2 SSDs aren't needed either - go with a strong single SSD and then a large 2 - 3 TB secondary hard drive. Putting SSDs in RAID 0 will more likely cause them to fail than anything else.

and with the need to get a new desk to hold all 3 screens, the new keyboard ill need to pick, mouse, windows 7 OS, microsoft office, bf3, and other software, speakers, and tax, im looking at around (if not over) 2700$.

Include the keyboard, mouse, in this build but do not include software or games. For builds you want to focus on the hardware - get the other stuff later. I use Open Office which is free so if you want to use that you won't have to pay the $300 - $400 fee for MS Office. Concentrate on the hardware first - then get the software later. I do not want to see people budgeting a $2700 build for a $400 MS Office when you could be going X79 and getting the best hardware you can get for your budget.

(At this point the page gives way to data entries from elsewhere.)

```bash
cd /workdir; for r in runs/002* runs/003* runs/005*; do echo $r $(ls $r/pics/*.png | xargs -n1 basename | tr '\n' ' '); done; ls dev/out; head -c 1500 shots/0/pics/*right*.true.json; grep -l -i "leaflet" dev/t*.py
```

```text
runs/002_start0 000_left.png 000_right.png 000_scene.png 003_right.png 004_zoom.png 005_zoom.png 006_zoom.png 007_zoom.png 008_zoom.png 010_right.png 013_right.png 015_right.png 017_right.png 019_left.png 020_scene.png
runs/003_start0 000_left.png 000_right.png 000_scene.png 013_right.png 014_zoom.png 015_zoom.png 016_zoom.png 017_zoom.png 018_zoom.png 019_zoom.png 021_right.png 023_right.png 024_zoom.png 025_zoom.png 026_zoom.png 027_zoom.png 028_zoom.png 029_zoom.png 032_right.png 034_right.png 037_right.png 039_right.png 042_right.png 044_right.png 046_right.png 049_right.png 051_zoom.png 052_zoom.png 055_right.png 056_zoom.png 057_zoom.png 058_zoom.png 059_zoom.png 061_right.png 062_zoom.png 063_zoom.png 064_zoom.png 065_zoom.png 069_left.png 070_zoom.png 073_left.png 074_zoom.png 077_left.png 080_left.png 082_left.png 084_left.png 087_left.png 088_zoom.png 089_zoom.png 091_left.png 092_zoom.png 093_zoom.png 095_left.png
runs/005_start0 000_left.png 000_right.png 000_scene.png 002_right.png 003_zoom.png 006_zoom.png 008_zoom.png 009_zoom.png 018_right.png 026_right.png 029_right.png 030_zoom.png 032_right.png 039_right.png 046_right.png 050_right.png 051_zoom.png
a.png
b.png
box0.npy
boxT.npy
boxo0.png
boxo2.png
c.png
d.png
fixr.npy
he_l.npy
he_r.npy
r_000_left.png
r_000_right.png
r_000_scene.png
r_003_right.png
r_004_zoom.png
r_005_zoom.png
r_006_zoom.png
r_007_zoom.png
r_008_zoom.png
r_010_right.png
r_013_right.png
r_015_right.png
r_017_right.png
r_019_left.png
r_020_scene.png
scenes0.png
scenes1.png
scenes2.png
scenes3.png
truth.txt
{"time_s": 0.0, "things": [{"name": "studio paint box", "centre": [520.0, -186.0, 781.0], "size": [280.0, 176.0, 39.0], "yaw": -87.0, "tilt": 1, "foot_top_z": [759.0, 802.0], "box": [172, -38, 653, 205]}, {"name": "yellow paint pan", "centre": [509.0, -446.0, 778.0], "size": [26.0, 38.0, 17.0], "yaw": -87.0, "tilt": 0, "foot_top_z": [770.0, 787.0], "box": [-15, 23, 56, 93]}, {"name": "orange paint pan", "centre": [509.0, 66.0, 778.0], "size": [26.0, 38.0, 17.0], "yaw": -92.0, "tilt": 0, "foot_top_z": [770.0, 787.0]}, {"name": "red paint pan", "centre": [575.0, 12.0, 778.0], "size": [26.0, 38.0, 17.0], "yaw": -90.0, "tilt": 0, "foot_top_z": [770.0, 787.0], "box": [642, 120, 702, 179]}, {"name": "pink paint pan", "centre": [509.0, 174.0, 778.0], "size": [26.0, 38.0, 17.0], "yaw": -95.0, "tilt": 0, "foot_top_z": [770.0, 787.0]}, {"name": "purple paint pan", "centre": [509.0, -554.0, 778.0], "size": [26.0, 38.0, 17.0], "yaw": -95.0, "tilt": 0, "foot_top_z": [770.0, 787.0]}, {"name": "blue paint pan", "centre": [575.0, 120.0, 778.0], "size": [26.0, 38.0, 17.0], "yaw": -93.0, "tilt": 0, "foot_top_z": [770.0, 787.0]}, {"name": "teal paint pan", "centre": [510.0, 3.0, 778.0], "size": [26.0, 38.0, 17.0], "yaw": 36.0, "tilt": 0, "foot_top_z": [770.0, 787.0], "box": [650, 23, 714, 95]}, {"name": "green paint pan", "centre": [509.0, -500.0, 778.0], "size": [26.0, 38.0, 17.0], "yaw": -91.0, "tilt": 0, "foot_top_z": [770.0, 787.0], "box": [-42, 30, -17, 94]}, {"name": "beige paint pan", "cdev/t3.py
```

where is the slowest point in transmission speeds in all of the different areas. and likewise, what is total overkill and could probably be cut back to save money

Normally the biggest bottleneck in any build is the primary HD but you're using a Vertex 4 which is one of the fastest drives on the market.

Here's a $2K build I recommend:

Case: NZXT Switch 810 - $169.99
PSU: PC Power & Cooling Silencer MKII 750W - $109.99
Motherboard: Gigabyte GA-Z77X-UD5H - $199.99
CPU: 3.5GHz Intel Core i7-3770K - $359.99
Cooler: Noctua NH-D14 - $85.99
RAM: Crucial Ballistix sport 16GB (2 x 8GB) 240-Pin DDR3 SDRAM DDR3 1600 - $129.99
SSD: 256GB Crucial M4 - $214.99
HD: 2TB Samsung Ecogreen F4 - $119.99
Optical: LG Blu Ray Burner - $79.99
Video Card: EVGA Geforce GTX 670 - $419.99
OS: Windows 7 Pro - $139.99

Total: $1,880.92

With this build the video card is way better than the Diamond 7970 - if you're concerned about setting up your multiple monitor display the GTX 670 is far improved in that area over previous generations and this card will handle all 3 without breaking a sweat. If you're going to be using over 16GB of RAM then Home Premium will be useless due to the 16GB ceiling. Pro does away with that. I also swapped the dual SSDs for a single 256GB M4 - one of the best on the market.